Thursday, 15 December 2016

Effective yoga poses to lose weight after pregnancy

Yoga is a traditional method to relax our body physically and mentally both. It gives peace and strength to stay healthy at every stage of life. After having baby a woman stepped into the second inning of her life which is motherhood. At this stage of life yoga helps a newly mom to get back to normal pace gradually. After pregnancy, yoga helps you in many ways such as speed-up recovery, improvement in postures, helps weight loss after delivery and also improves the endurance. It does not mean that you can start practicing yoga just after the delivery rather you should start after 6 months of your delivery to avoid any kind of unwanted complications.

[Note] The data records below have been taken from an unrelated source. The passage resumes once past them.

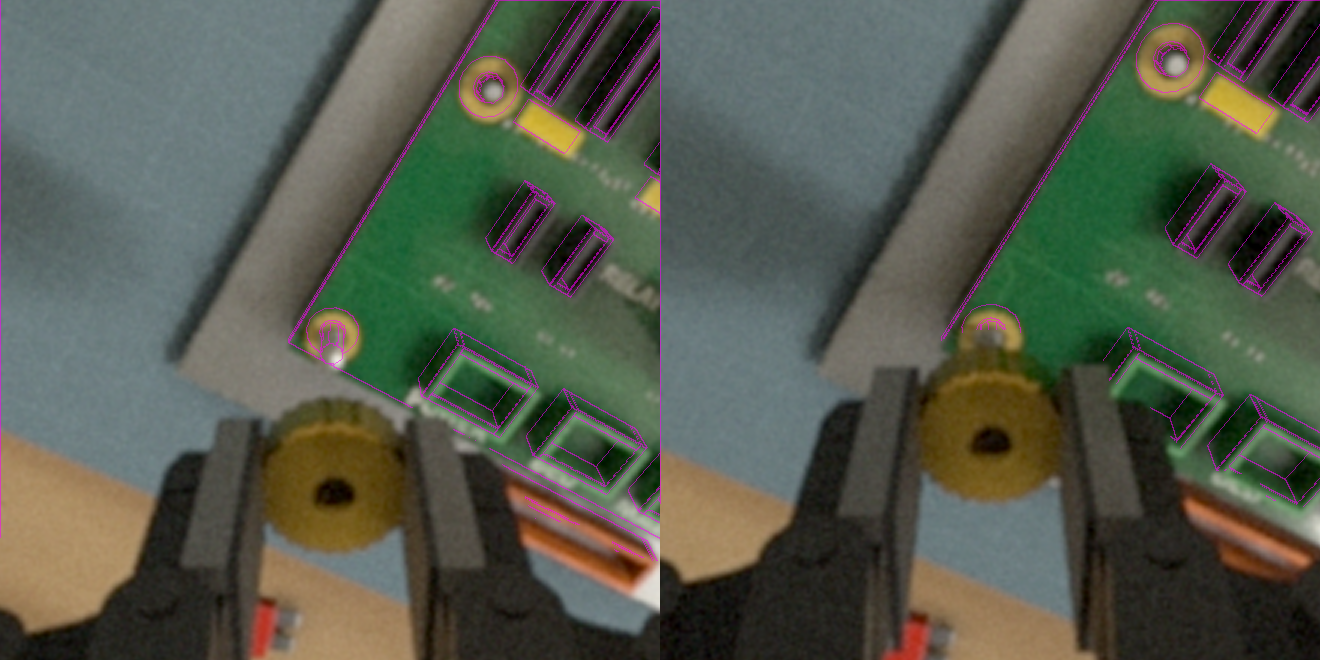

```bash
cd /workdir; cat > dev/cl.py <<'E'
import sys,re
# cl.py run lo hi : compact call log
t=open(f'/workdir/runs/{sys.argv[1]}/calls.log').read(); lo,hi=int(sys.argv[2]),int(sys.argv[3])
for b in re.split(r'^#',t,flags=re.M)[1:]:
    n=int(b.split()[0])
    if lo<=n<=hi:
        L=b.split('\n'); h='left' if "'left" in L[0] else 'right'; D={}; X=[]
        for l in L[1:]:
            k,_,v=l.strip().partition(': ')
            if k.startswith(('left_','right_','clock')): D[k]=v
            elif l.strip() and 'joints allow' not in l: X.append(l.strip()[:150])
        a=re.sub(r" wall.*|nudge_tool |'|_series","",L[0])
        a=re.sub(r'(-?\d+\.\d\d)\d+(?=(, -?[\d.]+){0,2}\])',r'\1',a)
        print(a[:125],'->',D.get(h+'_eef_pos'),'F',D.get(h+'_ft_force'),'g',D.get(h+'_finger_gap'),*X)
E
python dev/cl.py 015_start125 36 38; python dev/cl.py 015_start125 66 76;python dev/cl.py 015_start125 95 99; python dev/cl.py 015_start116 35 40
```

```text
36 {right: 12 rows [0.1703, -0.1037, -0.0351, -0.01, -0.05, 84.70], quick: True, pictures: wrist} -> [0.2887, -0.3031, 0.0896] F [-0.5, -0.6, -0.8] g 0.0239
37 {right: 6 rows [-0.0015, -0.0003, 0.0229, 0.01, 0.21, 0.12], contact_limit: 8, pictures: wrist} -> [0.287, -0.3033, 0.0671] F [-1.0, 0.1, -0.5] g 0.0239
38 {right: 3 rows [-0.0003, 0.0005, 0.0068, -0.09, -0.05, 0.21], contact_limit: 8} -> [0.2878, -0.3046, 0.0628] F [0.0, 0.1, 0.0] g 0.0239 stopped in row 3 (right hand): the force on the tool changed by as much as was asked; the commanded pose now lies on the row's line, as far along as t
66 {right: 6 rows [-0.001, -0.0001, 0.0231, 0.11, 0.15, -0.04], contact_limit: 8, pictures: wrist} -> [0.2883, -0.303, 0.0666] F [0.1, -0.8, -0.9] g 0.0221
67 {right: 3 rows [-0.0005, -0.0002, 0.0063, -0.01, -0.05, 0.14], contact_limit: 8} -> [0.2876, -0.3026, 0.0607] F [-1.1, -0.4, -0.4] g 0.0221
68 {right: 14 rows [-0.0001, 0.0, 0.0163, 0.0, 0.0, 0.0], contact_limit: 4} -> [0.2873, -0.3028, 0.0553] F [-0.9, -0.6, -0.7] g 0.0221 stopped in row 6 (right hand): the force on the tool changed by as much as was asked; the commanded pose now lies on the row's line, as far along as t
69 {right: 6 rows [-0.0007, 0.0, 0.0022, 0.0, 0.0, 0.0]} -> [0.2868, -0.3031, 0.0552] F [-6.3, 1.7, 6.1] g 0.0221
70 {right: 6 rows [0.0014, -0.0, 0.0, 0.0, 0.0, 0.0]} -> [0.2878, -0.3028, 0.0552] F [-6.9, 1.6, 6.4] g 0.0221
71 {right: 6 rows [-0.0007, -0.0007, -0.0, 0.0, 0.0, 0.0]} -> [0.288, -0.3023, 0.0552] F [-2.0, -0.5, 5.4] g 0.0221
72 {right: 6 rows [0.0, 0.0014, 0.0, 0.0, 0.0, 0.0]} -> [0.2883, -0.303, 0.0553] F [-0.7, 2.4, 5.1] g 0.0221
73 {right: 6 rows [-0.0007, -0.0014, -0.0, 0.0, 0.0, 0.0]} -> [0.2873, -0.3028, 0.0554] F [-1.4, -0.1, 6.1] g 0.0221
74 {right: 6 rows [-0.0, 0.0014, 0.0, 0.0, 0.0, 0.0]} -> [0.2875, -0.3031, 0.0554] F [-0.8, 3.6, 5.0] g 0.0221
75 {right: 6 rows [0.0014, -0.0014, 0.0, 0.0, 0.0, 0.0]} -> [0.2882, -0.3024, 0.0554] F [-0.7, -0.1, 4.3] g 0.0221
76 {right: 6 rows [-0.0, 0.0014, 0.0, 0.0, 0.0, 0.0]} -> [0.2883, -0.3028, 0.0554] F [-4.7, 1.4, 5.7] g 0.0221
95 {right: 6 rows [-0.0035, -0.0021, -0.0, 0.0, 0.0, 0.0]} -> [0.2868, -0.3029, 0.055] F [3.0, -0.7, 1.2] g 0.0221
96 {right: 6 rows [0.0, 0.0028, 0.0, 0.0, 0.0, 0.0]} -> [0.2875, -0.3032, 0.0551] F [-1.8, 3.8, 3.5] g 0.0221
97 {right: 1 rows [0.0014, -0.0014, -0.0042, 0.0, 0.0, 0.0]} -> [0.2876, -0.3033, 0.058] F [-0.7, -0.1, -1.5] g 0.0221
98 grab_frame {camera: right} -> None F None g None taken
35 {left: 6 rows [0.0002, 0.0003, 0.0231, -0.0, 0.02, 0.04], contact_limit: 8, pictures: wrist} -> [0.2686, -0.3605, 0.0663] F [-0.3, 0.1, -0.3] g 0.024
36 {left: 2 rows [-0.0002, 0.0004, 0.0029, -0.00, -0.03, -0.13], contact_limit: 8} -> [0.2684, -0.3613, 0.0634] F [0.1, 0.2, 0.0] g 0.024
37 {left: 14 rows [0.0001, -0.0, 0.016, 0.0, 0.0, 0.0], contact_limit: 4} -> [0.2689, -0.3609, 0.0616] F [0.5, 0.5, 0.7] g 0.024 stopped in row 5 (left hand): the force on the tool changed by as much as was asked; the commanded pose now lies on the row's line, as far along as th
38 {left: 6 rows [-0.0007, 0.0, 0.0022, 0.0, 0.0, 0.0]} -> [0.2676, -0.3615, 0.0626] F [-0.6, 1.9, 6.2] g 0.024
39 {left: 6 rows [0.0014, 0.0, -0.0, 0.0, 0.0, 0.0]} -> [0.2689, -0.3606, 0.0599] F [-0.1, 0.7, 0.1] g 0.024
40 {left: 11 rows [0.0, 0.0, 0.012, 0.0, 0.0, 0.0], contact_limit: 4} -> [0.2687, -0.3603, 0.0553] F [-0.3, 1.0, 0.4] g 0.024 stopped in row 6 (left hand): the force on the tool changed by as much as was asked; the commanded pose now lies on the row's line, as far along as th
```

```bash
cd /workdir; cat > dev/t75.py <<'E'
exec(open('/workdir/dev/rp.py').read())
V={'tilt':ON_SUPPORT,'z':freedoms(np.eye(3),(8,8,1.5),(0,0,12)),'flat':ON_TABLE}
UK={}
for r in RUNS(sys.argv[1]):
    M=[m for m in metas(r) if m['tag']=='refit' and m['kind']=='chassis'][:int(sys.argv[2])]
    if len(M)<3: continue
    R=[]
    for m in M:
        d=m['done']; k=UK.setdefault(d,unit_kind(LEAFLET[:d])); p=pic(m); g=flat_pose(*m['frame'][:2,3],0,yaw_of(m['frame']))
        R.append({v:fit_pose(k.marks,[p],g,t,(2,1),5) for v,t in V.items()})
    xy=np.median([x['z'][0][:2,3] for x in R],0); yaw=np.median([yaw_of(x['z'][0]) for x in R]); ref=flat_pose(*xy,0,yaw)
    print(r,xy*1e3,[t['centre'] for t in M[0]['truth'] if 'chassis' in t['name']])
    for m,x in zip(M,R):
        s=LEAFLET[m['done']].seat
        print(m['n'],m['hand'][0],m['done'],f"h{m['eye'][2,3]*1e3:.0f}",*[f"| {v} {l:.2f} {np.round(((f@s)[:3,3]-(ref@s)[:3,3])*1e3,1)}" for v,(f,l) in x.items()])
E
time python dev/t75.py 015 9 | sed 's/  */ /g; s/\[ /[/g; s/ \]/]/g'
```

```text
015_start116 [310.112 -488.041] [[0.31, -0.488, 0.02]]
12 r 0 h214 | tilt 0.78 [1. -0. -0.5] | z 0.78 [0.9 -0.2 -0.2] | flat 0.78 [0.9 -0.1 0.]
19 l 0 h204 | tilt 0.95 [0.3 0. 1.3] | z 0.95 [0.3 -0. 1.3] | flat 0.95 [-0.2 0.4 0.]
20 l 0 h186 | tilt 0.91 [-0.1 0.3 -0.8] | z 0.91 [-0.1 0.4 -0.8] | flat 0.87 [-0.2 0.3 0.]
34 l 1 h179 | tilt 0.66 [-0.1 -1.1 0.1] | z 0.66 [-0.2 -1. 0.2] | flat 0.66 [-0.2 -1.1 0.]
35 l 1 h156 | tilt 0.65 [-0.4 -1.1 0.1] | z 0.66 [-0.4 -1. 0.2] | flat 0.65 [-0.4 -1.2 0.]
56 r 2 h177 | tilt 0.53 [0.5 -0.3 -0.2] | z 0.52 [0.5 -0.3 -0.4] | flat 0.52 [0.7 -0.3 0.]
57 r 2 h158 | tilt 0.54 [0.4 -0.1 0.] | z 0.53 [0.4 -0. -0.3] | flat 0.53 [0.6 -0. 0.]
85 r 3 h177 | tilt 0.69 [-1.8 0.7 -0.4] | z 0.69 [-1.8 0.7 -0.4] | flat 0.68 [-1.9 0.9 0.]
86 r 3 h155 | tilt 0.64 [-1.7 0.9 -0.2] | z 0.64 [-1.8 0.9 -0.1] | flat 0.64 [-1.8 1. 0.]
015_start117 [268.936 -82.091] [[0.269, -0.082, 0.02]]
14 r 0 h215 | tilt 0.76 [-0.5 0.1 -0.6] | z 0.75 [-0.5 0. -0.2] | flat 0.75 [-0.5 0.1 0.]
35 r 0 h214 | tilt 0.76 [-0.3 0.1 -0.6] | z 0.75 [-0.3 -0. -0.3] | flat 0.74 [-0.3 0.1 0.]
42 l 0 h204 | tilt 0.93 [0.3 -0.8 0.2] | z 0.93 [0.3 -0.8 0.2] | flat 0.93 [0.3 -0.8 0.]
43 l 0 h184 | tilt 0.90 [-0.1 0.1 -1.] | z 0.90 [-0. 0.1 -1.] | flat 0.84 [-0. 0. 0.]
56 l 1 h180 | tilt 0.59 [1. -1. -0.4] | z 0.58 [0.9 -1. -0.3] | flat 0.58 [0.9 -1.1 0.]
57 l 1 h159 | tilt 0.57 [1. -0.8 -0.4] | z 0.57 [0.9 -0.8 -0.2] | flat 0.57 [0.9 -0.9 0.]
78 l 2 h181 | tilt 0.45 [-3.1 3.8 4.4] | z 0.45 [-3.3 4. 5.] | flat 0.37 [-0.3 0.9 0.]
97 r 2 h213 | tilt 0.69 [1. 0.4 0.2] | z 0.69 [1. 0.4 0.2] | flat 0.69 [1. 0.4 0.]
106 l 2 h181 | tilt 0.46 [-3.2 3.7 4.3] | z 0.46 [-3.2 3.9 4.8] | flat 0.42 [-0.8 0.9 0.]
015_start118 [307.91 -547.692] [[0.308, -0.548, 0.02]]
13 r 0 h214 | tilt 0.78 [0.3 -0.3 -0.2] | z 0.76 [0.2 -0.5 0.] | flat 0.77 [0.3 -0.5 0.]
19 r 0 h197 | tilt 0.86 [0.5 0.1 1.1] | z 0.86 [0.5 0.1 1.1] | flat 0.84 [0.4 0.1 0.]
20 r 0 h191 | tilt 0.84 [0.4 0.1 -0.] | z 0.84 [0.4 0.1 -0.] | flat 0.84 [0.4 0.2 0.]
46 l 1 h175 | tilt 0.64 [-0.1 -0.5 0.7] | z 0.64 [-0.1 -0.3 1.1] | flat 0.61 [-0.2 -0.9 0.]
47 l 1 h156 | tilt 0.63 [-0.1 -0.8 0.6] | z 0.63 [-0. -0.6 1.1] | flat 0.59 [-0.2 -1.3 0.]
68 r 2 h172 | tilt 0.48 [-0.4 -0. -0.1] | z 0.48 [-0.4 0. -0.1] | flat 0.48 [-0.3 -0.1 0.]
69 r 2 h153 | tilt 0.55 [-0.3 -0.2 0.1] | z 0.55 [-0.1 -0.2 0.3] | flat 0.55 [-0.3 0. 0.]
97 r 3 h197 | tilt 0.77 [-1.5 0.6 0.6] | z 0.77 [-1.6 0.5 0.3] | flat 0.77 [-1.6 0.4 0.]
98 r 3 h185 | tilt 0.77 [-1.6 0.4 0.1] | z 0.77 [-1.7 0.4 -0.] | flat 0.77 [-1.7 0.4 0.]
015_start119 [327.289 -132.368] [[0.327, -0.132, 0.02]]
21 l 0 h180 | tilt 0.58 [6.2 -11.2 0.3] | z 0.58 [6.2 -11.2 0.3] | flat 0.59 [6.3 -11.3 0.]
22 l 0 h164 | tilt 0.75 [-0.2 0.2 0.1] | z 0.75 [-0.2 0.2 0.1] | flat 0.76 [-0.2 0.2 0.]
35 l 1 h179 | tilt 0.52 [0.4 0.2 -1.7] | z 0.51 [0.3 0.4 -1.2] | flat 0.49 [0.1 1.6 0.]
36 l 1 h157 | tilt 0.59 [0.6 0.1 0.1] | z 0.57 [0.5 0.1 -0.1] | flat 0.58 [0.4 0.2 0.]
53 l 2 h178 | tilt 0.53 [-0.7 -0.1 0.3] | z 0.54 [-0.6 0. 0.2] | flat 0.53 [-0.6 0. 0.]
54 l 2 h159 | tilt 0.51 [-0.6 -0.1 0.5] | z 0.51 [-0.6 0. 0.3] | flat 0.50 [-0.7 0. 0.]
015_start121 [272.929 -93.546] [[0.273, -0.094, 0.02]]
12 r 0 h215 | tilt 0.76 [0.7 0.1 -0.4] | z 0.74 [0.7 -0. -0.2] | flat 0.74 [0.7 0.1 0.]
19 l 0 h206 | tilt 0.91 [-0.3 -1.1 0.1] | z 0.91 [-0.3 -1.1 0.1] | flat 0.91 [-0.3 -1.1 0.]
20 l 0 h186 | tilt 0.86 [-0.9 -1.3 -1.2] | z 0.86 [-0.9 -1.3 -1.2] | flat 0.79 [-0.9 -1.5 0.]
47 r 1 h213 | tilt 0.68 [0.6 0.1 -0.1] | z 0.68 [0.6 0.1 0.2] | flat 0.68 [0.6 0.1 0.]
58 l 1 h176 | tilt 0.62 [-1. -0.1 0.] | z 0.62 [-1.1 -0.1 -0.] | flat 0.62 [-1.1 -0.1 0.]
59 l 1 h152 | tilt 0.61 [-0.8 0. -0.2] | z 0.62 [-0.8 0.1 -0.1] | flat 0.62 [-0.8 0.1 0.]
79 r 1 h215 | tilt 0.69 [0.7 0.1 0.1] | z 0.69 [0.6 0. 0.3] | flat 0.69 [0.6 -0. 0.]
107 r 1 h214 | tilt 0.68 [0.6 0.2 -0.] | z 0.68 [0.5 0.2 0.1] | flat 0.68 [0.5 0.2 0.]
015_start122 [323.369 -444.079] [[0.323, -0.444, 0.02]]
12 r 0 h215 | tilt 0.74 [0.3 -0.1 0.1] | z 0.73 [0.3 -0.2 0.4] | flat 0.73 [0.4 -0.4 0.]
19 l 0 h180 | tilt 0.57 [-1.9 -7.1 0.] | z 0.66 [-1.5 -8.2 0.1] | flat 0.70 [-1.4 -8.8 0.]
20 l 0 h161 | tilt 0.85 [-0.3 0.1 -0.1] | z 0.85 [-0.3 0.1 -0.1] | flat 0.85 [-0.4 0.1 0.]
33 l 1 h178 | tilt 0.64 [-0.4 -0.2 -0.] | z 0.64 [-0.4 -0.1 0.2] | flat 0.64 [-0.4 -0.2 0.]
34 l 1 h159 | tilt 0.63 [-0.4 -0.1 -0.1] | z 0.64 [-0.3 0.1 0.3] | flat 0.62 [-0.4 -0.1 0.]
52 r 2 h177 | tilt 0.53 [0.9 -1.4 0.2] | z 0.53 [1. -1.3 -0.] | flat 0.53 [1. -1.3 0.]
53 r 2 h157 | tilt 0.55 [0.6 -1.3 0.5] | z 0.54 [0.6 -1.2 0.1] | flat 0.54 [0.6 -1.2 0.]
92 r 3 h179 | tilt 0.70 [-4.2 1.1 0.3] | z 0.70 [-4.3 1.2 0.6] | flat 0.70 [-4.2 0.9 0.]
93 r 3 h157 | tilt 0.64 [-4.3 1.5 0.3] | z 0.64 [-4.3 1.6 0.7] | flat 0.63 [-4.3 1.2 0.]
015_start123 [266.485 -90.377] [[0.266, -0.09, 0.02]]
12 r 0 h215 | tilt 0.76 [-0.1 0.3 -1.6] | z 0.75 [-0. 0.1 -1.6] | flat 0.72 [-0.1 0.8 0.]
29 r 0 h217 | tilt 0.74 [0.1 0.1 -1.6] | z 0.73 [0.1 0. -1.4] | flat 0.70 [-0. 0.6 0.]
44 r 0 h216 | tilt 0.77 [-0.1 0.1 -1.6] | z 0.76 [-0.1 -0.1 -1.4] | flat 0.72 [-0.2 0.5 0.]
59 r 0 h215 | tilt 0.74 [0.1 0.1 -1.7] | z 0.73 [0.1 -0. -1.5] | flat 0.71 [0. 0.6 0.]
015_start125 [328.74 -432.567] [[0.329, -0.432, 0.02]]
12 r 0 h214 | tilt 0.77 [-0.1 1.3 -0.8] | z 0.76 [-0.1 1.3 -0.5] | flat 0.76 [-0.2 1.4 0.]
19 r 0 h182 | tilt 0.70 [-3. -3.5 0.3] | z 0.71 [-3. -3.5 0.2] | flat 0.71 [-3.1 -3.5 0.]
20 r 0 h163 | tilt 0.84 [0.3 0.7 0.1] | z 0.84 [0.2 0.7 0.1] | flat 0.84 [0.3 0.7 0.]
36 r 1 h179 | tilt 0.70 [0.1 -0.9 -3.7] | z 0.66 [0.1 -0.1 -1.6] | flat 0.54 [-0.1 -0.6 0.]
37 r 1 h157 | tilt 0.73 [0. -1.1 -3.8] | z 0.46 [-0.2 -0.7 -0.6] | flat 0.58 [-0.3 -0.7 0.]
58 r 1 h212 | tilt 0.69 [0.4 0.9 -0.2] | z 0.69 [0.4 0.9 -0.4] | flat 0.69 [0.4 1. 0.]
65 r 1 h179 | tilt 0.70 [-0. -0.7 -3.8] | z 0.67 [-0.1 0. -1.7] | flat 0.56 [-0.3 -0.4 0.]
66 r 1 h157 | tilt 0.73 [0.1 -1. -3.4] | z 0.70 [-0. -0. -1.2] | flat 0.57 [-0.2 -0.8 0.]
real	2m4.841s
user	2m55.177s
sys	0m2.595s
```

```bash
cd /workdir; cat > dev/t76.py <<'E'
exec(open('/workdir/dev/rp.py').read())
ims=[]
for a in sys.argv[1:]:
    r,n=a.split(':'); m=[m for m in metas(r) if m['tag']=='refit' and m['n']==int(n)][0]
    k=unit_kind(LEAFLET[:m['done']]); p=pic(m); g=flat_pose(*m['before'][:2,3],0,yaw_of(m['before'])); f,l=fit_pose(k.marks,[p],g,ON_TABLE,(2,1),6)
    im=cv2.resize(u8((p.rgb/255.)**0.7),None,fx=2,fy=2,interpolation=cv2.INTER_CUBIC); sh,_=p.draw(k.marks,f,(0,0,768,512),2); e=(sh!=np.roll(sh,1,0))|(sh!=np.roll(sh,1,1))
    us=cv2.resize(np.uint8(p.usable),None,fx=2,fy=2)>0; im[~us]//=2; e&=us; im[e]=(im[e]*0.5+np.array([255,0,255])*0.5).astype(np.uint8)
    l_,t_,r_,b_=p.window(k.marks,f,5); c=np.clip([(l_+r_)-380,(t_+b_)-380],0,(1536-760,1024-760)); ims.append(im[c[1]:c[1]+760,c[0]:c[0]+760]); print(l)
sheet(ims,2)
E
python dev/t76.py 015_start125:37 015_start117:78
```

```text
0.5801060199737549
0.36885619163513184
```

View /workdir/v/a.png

Effective yoga poses to lose weight after pregnancy


· Tiger yoga pose (Vyaghrasana)

Tiger pose or vyaghasana is very beneficial for moms after delivery. This yoga pose is extremely helpful in relieving post-delivery complications, toning the leg/arm/shoulder muscles, relieving back pain, helps in losing weight, rejuvenating the feminine sex organs and also helps in improving the digestive system. 

· Camel yoga pose (Ustrasana)




The camel pose also known as Ustrasana is an excellent stretching yoga that helps in toning the painful back & shoulder muscles as well. This yoga pose is also helpful in toning post-pregnancy belly fat along with arms & chest. Ustrasana is actually a multitasking yoga pose that works on all the major muscles of the body. As far as health problems are concern, ustrasana shows good results on asthma, thyroid & parathyroid disorders and spondylitis.



· Cobra yoga pose (Bhujangasana)

The cobra pose is an excellent yoga pose that helps in relieving lower back pain. This yoga pose also helps in toning the hips, abdomen, arms & shoulders. It also provides strength to spine and improves blood & oxygen circulation to the pelvic region.

· Quarter dog yoga pose 

This yoga pose is quite easy as compared to the other yoga poses but very beneficial for post-pregnancy complications. It helps in toning the legs, hips & hamstrings, relieving back pain and also improves the strength. Quarter dog yoga pose is a downward facing dog pose that is also good for firming the arms, shoulders & upper back muscles.

· Half-spinal twist yoga pose (Ardha-Matsyendrasana)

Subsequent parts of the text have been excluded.